Professor Mullen agrees: "Martin Bryant was not mentally ill, and time has only proved that."
Refusing to comment further, he said: "There is no simple explanation to what he did."
Mr Avery was asked to take the case by the Legal Aid Commission. Soon after he learned that Bryant had lived a few hundred metres from his home.
"It turned out that he had been coming to my home years before as a young boy selling things like vegetables and rabbits," Mr Avery said. "My wife reminded me that he was never allowed in the house but that he would just peer around in a weird looking way. He reminded me that he had obviously observed me and my family. … At the time it was chilling but it did give us some commonality."
Mr Avery said much of their conversation "bordered on mundane" but it helped give a detailed insight into his personality.
"I remember saying to him at one stage that he was the most hated man in Australia. He probably saw me as his only conduit to the outside world. We spent a lot of time just talking about the most banal things because even though the magnitude of the crime was huge, there was nothing complicated about the case.
"We talked about how he liked to travel, how he liked a tie I was wearing one day and how he bought a suit from Henry Bucks and liked going to the zoo in Melbourne. He had once bought a grey talking parrot in South Australia. I was a bit like the passenger on an overseas plane trip who couldn't get away from talking to him until the journey ended."
"I had nothing to offer in the legal sense. I never let him think I had anything to offer. There was no chance of a deal in the real sense; it was never put to him. I regularly said to him, 'You are going to jail for life and you are never going to get out'. In answer to your question, what did I have to offer Bryant? Sweet FA."
So why did he change his plea?
"It was never quite as simple as asking, 'Did you do it, mate?' We talked at length about what he said he did. It was through a process of talking, not grabbing him by the throat and forcing him, to bring him around the changing his plea.
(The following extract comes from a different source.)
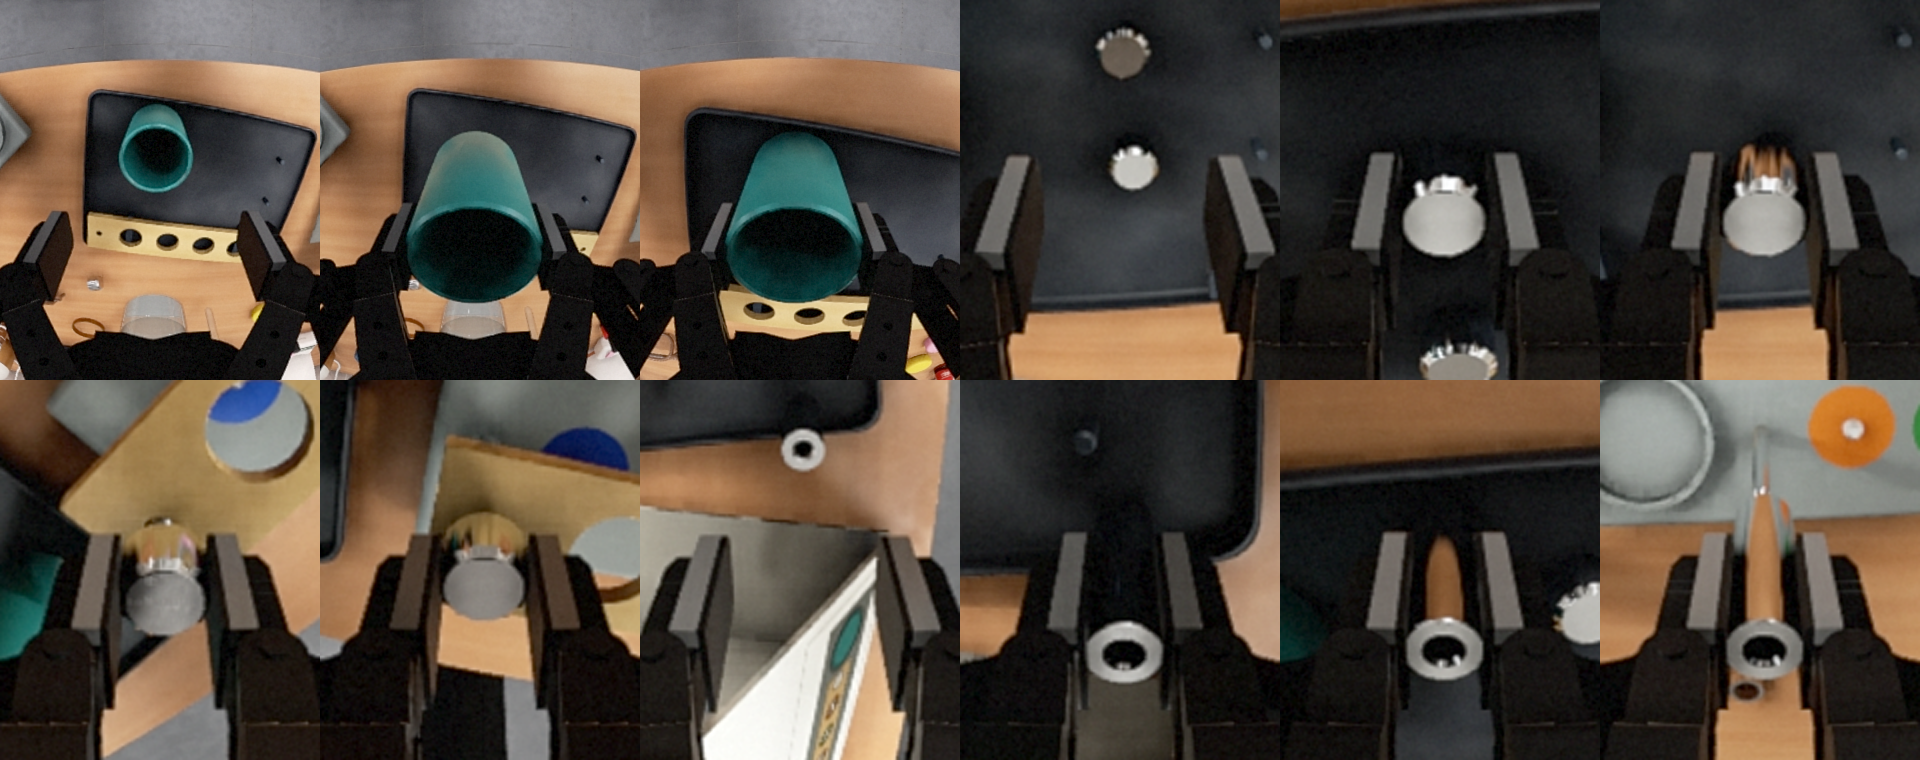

"I wanted him to come to the decision. The evidence was absolutely overwhelming. He was entitled … to have his guilt proved so it was my job to explain to him the implications - on himself and the families of the victims - of pursuing the not-guilty. He certainly recognised that pleading guilty would be seen to be a better outcome for everyone, including himself, but I would not go so far as to say that it was out of any remorse. He didn't have the ability to show any remorse."
Mr Avery said Bryant changed his plea only two weeks before the trial. His file notes contain a handwritten request by Bryant because "I wanted it in his own hand … I suppose I never thought it would get to trial. It would have been a circus. It was probably the only case I've had where community interest had a real impact on the decisions I took. Normally the community's interests are served by the accused person being ably represented legally.
"Here, because of the isolation and size of Tasmania, as well as the horrific impact on the community, you can't close your eyes and you have that aspect sitting on your shoulder."